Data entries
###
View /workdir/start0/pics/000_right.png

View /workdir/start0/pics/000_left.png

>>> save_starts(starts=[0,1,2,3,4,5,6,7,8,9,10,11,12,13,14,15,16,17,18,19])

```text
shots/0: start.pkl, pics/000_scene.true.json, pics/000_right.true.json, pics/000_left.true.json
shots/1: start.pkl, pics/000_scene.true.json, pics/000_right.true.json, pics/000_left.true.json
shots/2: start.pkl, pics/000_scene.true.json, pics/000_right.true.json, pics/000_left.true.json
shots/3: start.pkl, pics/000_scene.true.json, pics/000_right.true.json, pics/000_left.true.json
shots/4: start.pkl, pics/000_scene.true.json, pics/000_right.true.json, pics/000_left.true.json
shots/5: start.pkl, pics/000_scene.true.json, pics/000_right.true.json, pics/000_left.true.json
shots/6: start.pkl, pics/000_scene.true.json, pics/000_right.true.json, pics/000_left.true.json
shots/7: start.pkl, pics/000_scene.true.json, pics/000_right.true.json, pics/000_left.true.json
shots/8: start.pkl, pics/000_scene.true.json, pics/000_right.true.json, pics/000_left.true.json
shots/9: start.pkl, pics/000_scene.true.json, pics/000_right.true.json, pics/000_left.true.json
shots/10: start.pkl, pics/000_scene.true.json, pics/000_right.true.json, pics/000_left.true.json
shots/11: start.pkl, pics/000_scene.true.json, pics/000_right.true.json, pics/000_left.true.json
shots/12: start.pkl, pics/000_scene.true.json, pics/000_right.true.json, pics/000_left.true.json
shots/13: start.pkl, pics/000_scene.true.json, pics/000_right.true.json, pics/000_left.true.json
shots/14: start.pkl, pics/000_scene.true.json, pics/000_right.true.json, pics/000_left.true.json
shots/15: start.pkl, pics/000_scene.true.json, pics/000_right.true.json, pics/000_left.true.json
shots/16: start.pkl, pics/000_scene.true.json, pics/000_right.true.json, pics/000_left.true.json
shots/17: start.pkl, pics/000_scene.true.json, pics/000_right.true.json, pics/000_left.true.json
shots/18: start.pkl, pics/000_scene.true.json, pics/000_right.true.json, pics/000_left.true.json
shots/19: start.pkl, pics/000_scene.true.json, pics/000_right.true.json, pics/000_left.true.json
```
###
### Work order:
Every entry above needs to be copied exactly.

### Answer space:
View /workdir/start0/pics/000_right.png

View /workdir/start0/pics/000_left.png

>>> save_starts(starts=[0,1,2,3,4,5,6,7,8,9,10,11,12,13,14,15,16,17,18,19])

```text
shots/0: start.pkl, pics/000_scene.true.json, pics/000_right.true.json, pics/000_left.true.json
shots/1: start.pkl, pics/000_scene.true.json, pics/000_right.true.json, pics/000_left.true.json
shots/2: start.pkl, pics/000_scene.true.json, pics/000_right.true.json, pics/000_left.true.json
shots/3: start.pkl, pics/000_scene.true.json, pics/000_right.true.json, pics/000_left.true.json
shots/4: start.pkl, pics/000_scene.true.json, pics/000_right.true.json, pics/000_left.true.json
shots/5: start.pkl, pics/000_scene.true.json, pics/000_right.true.json, pics/000_left.true.json
shots/6: start.pkl, pics/000_scene.true.json, pics/000_right.true.json, pics/000_left.true.json
shots/7: start.pkl, pics/000_scene.true.json, pics/000_right.true.json, pics/000_left.true.json
shots/8: start.pkl, pics/000_scene.true.json, pics/000_right.true.json, pics/000_left.true.json
shots/9: start.pkl, pics/000_scene.true.json, pics/000_right.true.json, pics/000_left.true.json
shots/10: start.pkl, pics/000_scene.true.json, pics/000_right.true.json, pics/000_left.true.json
shots/11: start.pkl, pics/000_scene.true.json, pics/000_right.true.json, pics/000_left.true.json
shots/12: start.pkl, pics/000_scene.true.json, pics/000_right.true.json, pics/000_left.true.json
shots/13: start.pkl, pics/000_scene.true.json, pics/000_right.true.json, pics/000_left.true.json
shots/14: start.pkl, pics/000_scene.true.json, pics/000_right.true.json, pics/000_left.true.json
shots/15: start.pkl, pics/000_scene.true.json, pics/000_right.true.json, pics/000_left.true.json
shots/16: start.pkl, pics/000_scene.true.json, pics/000_right.true.json, pics/000_left.true.json
shots/17: start.pkl, pics/000_scene.true.json, pics/000_right.true.json, pics/000_left.true.json
shots/18: start.pkl, pics/000_scene.true.json, pics/000_right.true.json, pics/000_left.true.json
shots/19: start.pkl, pics/000_scene.true.json, pics/000_right.true.json, pics/000_left.true.json
```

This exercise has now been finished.